Forum

Senaryolardaki genel sorunlar

9 Gönderi
4 Üyeler
0 Reactions
1,859 Görüntüleme
(@flamante)
Gönderi: 25
Başlığı açan
 

Arkadaşlar bence buraya kısa film öykü ve senaryolarımızı göndermeden önce bunlarda genel olarak gördüğümüz sorunları sıralamak mantıklı olacak. böylelikle bu işi bilen adamlar bir takım bilgiler de vermiş olacak diye düşünüyorum:)

1- gereksiz bir diyalog yazma isteği görüyorum bazı filmlerde. arkadaşlar sinema görüntüsel bir sanattır. görüntünün yetmediği yerde diyalog devreye girer, ama bazı filmlerde diyalogun yetmediği yerde görüntü devreye giriyor gibi olmuş.

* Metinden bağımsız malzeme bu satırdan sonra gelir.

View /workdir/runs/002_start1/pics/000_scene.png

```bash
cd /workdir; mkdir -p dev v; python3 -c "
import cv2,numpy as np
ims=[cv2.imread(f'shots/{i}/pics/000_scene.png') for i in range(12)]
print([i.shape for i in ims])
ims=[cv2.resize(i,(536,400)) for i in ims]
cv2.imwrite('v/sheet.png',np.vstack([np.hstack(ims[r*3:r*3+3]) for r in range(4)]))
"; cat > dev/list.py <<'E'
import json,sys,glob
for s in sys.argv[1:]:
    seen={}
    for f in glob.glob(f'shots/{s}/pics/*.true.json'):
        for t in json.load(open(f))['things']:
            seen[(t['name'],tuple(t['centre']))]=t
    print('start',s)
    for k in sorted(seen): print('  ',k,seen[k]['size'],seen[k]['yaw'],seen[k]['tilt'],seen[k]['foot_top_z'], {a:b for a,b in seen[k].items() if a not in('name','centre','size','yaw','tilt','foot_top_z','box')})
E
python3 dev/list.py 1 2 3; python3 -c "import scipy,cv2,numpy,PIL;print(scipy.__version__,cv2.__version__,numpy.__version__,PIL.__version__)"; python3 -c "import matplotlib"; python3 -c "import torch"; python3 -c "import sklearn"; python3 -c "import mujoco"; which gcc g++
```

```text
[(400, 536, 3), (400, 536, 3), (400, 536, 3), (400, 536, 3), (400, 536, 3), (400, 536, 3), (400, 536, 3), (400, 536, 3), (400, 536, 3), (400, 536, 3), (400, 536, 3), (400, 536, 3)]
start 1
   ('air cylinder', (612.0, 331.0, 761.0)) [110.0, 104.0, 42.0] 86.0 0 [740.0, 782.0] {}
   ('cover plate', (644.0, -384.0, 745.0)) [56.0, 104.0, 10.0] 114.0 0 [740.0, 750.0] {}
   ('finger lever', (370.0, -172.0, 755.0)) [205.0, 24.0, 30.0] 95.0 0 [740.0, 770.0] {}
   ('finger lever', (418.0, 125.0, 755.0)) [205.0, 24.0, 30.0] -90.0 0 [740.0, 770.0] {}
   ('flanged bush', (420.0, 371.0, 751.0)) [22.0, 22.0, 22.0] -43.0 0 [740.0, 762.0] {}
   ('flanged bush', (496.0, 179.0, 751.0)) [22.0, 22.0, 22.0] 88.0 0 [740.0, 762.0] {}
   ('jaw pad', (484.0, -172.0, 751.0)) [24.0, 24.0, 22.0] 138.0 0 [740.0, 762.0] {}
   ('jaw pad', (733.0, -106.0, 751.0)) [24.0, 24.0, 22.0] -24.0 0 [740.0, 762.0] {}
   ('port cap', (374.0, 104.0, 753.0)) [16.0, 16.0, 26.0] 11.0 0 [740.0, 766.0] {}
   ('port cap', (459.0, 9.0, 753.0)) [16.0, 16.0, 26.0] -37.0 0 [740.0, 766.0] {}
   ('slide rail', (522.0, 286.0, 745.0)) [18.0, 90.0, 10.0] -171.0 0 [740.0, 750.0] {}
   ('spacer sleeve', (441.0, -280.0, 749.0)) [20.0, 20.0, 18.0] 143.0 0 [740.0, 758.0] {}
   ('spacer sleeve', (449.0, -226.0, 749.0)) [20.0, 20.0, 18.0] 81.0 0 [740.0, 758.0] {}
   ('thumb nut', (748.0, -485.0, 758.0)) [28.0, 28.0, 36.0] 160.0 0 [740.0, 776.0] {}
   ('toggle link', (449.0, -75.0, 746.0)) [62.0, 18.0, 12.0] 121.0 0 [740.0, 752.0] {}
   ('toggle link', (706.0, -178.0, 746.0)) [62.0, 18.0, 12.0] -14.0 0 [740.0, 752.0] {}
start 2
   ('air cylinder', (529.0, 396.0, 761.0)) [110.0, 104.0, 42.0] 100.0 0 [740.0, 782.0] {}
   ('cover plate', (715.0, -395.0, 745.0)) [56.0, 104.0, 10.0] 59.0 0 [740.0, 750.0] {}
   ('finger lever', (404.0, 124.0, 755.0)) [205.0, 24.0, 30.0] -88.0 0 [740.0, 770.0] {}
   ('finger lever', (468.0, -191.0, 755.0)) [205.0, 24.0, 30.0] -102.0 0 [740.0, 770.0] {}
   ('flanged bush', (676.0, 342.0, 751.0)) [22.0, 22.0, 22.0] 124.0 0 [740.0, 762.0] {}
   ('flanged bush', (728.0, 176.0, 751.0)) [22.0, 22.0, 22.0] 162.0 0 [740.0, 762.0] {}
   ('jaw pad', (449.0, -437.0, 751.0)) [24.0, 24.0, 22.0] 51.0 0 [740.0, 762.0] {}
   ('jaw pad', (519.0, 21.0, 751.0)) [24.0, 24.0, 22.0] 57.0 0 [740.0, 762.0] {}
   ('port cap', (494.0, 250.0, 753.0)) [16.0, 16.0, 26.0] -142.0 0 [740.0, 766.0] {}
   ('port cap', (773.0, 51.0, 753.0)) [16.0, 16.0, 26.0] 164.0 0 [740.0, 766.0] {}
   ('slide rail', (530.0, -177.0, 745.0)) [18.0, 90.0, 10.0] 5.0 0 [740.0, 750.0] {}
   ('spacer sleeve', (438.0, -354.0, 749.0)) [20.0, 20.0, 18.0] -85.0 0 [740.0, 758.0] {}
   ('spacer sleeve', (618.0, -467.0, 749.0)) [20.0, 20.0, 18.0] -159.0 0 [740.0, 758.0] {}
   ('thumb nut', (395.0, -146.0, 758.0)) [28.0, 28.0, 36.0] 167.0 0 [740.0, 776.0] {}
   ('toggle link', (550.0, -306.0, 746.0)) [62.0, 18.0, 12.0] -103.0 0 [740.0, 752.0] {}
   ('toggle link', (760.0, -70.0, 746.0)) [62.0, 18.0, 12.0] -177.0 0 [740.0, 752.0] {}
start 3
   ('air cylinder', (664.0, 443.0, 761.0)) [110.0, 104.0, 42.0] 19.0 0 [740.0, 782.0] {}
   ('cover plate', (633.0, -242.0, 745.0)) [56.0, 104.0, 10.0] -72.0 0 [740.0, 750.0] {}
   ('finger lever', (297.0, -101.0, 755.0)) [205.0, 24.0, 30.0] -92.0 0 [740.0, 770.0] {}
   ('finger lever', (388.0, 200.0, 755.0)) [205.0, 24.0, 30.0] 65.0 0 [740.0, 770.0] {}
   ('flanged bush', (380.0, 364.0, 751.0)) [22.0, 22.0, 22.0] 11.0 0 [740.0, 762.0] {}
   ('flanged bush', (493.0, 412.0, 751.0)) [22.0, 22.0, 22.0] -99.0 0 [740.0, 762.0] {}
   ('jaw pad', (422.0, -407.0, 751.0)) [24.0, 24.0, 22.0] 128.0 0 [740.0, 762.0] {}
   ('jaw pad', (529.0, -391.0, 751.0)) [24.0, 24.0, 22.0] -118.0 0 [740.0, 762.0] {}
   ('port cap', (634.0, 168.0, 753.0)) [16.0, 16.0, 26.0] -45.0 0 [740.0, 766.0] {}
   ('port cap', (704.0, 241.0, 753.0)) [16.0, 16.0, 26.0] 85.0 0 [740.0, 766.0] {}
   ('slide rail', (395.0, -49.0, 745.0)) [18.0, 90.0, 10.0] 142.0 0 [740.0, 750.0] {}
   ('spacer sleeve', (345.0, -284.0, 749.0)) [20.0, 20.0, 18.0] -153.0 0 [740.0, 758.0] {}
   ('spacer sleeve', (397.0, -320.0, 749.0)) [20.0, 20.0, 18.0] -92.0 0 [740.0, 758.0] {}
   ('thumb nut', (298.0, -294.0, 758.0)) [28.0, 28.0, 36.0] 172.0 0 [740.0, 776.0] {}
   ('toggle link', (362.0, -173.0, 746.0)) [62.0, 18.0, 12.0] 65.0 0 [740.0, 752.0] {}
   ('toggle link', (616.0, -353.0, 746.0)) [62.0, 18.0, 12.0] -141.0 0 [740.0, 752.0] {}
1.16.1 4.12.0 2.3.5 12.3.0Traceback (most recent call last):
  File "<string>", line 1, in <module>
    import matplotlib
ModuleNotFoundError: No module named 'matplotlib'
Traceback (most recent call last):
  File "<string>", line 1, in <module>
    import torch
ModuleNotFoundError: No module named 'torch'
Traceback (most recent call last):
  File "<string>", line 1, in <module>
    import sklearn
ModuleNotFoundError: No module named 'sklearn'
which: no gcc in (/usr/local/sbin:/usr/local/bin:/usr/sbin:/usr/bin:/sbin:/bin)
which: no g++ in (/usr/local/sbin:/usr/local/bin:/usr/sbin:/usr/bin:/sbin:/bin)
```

2-inandırıcılık sorunu. günümüzde insanlar inandırıcılığı olan ve gerçekçi öyküler görmek istiyor perdede. bu işin kısası uzunu olmaz. seyirci algısı aynıdır. anlaşılmayan bir film, godard değilseniz pek de rağbet görmez.

3- eline kompakt makine alan ya da ilk dslr sini alan her adam film çekmeye, yazmaya çalışıyor 🙂 heves için yapılır
ama kötü yorum aldığınızda da kaldırmasını bilmelisiniz 🙂

herkese başarılar, sizce bu sorunlar nasıl devam ettirebilir? yazarsanız sevinirim...

 
Gönderildi : 29/03/2011 2:20 pm
(@tolga-depo)
Gönderi: 0
 

"Sorun" diye tabir ettiğiniz şeylerin gerçekten sorun olduğuna emin misiniz? Ekipman bulanın film yapmaya yeltenmesi değil, yeltenmemesi abes. Kötü yorum alıp da ters tepki vereni de epeyidir görmedim doğrusu. Tabi kötü yorumun da ne açıdan kötü olduğu da önemli.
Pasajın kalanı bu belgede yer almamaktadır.